Saji Kurungatil Varghese is an Indian academic and social entrepreneur. He is an Associate Professor of English at Christ University, Bengaluru, and the founder of Sunbird Straws, a Bengaluru-based startup that makes biodegradable drinking straws and pens using naturally dried, fallen coconut leaves.

== Early life ==
Saji Kurungatil Varghese was born and raised in Nagpur division, Maharashtra. He did his schooling from Mount Carmel Convent School, Chandrapur, and holds an M.A. from Dr. Ambedkar College, Nagpur. He earned his Ph.D. in English from Nagpur University.

== Career ==
Varghese started his career teaching English in Nagpur. He then moved to Bengaluru, where he joined Christ University; as of 2025, he has been teaching for over 25 years and is currently an associate professor of English. He also leads the centre for Design and Innovation for Social Entrepreneurship (DAISE) at the university.

=== Sunbird Straws ===
In October 2017, during a walk on the Christ University campus grounds, Varghese came across a fallen coconut leaf. According to him, one of its leaflets was pointing upwards, appearing to be curled like a straw. After a closer look, he discovered that coconut leaves have their own epicuticular wax, making them water-resistant and antimycotic, causing them to be perfect for straws. Upon further inspection, he also found that the leaves could be softened without losing their structural integrity. In 2019, Varghese co-authored an article on the same in the Asian Journal of Plant Sciences. This ultimately inspired the creation of Sunbird Straws, which he founded in 2020 alongside students Chirag MG and Sandeep U after two years of research and experimentation. In the same year, Varghese was granted a patent for his innovation.

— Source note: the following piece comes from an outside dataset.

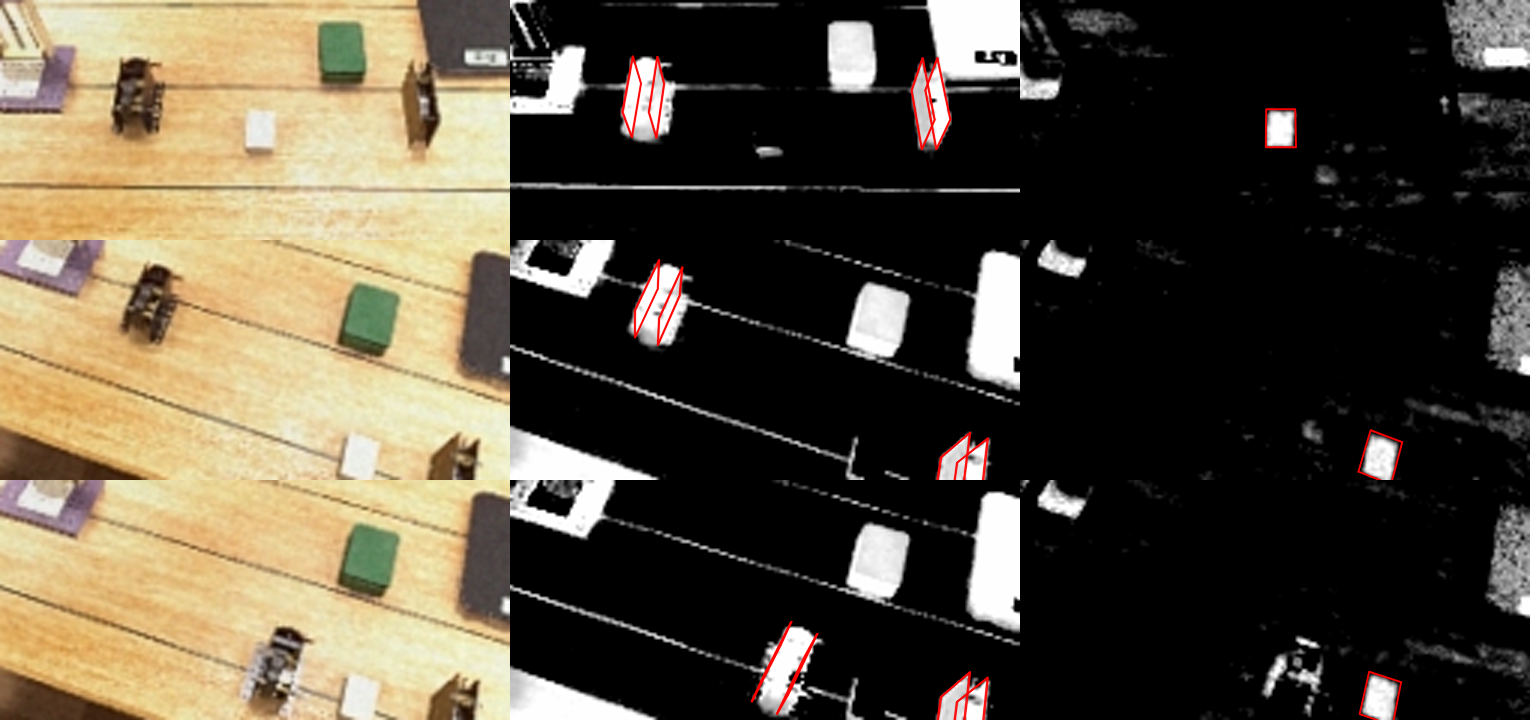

The company aims to replace non-biodegradable, single-use plastic straws and reduce pollution and CO_{2} emissions. It employs about 200 rural women across coastal India, and makes around 700,000 straws a month. It was initially funded by Christ University, and incubated by IIM Bangalore's incubation centre, NSRCEL. Most leaves for the purpose are sourced from Karnataka, Kerala and Tamil Nadu, and the company has production centres in Kasargod and Palakkad in Kerala, Thoothukudi in Tamil Nadu and Bannur in Karnataka. While the straw-making process initially was time- and labour-intensive, the company has now developed technologically advanced machines and conveyor systems to rapidly increase output, reduce costs, and increase profits. As of 2020, Sunbird Straws has exported to over 25 countries.

== Awards and honours ==
In 2019, Varghese was invited to be a part of the President of India's business delegation to the Philippines. He also won the Swadeshi Startup Award from the Indian Institute of Technology, Delhi in 2018. His startup was also the only Indian startup to be shortlisted for the Youth Ecopreneur Award in Mongolia in 2023. He is also a recipient of the Honey Bee Network Creativity and Inclusivity Award, and the Swiss Re Shine Entrepreneur Award.